Schwartz, represents yet a third cooperative called the Farmers’ Market Investment Cooperative, which solicited investments through a Community Development Investment Fund---a provincial program that gives tax breaks in return for investments in local projects like the farmers’ market. About 500 people invested $1.7 million for the Seaport Market. About $1.45 million of that went as an upfront payment to the port, for a 26-year lease on the property. The balance went to professional fees.

The investors range from “rich south enders” to “just people who wanted to put $50 or $100 in,” says Schwartz, including, for disclosure’s sake, some Coast staff. That money in hand, the federal, provincial and city governments contributed an additional $5 million to make the market a reality.

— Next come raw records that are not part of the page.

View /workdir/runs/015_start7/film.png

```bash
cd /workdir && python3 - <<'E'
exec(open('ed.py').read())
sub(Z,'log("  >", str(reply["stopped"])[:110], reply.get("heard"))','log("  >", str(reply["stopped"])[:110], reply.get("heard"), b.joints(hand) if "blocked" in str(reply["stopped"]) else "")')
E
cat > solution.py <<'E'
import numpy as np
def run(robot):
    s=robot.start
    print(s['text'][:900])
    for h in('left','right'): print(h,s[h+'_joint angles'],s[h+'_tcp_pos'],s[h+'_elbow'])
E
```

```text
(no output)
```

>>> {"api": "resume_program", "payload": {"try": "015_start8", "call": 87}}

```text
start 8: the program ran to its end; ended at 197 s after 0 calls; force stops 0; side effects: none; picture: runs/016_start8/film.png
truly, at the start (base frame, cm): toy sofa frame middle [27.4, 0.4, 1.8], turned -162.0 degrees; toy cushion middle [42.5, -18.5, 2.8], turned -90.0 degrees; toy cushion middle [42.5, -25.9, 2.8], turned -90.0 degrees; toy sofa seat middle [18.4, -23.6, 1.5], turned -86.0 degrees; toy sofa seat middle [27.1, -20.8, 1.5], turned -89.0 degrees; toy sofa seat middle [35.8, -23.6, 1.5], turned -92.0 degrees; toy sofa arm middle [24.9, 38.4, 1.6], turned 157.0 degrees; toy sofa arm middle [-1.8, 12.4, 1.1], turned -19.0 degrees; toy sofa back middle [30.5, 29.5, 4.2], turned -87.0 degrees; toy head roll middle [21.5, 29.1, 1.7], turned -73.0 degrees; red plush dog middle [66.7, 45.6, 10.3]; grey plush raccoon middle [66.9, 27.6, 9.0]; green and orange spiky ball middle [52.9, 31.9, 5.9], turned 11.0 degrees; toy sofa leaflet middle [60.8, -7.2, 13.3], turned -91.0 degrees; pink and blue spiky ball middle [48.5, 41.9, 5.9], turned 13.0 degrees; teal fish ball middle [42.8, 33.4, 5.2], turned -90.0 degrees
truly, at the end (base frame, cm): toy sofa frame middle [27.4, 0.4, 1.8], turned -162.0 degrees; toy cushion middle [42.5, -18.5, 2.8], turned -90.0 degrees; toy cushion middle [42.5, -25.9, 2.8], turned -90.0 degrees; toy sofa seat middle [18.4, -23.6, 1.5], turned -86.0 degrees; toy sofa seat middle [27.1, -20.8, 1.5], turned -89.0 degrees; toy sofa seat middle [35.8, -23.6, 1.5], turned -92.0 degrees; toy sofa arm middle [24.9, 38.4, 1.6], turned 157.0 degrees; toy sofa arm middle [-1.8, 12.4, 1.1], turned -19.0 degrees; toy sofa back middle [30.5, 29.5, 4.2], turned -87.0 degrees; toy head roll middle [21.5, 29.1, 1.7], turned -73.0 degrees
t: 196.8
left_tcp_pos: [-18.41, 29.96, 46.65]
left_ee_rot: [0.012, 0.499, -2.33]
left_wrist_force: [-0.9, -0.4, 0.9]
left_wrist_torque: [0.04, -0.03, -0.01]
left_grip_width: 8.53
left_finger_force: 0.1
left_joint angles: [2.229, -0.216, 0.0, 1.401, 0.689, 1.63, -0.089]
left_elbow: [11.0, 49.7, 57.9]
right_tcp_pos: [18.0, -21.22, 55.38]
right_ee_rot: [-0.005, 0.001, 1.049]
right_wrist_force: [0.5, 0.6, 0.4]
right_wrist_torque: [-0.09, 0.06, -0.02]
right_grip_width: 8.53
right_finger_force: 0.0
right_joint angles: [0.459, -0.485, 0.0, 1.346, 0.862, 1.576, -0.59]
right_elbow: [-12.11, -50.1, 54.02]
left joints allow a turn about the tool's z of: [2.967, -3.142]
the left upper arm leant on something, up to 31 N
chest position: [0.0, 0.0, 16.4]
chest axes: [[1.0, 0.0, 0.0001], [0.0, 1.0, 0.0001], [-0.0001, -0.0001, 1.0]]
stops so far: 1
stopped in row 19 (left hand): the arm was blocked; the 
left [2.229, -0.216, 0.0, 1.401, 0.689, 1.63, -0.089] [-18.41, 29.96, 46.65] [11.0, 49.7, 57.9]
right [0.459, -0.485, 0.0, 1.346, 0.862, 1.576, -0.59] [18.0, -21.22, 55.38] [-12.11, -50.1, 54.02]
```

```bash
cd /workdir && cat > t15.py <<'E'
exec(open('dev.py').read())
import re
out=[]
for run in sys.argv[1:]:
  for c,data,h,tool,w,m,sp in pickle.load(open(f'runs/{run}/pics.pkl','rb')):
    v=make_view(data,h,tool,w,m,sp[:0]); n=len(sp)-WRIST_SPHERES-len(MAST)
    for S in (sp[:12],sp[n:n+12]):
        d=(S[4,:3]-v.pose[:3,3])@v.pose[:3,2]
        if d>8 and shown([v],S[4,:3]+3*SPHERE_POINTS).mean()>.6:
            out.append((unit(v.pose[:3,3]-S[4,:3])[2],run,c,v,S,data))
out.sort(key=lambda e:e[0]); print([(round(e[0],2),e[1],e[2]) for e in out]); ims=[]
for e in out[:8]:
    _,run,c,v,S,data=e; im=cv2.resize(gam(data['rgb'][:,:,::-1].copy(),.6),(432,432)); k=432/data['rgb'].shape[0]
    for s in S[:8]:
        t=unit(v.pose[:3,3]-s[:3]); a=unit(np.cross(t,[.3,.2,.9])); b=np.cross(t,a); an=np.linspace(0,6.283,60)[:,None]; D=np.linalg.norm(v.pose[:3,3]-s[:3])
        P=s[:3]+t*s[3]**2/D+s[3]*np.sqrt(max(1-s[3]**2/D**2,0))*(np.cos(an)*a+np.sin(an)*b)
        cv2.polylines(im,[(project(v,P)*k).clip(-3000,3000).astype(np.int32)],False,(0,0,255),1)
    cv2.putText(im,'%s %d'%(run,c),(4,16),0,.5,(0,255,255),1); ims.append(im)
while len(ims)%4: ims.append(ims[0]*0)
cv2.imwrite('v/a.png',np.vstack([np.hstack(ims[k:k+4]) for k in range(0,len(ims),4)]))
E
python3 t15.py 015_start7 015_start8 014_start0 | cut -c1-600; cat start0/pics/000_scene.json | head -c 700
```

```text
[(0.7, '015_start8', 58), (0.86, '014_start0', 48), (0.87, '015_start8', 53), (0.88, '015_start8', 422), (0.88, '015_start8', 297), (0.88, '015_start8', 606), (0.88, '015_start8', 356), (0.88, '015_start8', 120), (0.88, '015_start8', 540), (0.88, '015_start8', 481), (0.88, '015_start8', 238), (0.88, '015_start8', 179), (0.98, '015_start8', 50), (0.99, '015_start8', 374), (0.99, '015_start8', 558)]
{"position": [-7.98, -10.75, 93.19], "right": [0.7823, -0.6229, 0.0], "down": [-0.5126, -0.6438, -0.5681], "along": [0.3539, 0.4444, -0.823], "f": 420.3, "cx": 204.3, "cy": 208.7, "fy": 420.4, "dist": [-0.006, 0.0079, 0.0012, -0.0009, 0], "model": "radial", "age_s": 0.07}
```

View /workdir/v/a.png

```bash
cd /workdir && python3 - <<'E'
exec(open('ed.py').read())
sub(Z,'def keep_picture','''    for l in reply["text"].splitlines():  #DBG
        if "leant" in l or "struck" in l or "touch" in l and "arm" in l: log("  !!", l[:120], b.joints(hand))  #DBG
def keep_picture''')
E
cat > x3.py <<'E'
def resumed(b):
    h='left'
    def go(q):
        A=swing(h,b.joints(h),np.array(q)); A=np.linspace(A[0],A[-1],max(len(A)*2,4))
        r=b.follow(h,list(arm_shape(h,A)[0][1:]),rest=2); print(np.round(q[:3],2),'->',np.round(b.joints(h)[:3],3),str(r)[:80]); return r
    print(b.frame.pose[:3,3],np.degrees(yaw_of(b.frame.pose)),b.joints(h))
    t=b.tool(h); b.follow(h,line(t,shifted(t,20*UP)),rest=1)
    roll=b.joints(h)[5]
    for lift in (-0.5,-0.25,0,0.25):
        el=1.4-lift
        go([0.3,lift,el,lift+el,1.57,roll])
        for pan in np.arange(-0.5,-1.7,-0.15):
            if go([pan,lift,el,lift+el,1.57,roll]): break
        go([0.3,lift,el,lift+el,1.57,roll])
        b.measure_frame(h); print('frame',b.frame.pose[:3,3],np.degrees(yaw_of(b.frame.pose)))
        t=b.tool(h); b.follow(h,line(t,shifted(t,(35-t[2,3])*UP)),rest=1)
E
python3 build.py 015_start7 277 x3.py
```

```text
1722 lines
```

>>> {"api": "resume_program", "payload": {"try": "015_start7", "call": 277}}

Problem was, “everybody did a little less due diligence than they should have,” says Schwartz,. Especially problematic was the idea the market could turn a profit immediately. “It was unrealistic to think that a three-hour farmers’ market could immediately turn into a seven-day-a-week operation,” says Schwartz,.

With lacklustre revenues, the market fell behind on its operational costs.

Last fall, a consultant was hired to study the market and recommend changes, and Schwartz, is confident those changes will result in the market turning a profit “in five or 10 years.” But to deal with the immediate financial crisis, this week the vendors’ co-operative is turning over the lease of the facility, back to the port, which will become the direct landlord for each vendor.

However, says Schwartz,, his group was never brought into the conversation. Until this week, he’s had no communication with the port, and he’s dissatisfied with the response he’s gotten this week.

“Basically, they’re saying we’re toast,” he says. Schwartz, plans to address the investors in a meeting called for Wednesday evening, after The Coast goes to print. Asked to comment on the port, Swartz is diplomatic. “They’re not the bad guys here,” he begins. But later he suggest the port is living up to its obligations. “They’re meeting the legal standard, which is the minimum,” he says. “But there are moral and ethical standards that are higher than the legal standards. We’re part owners. Why are you freezing us out? You have our money.”

Still, no matter what happens to the investors’ money, Schwartz, is enthusiastic about the market: “I go there every Sunday.”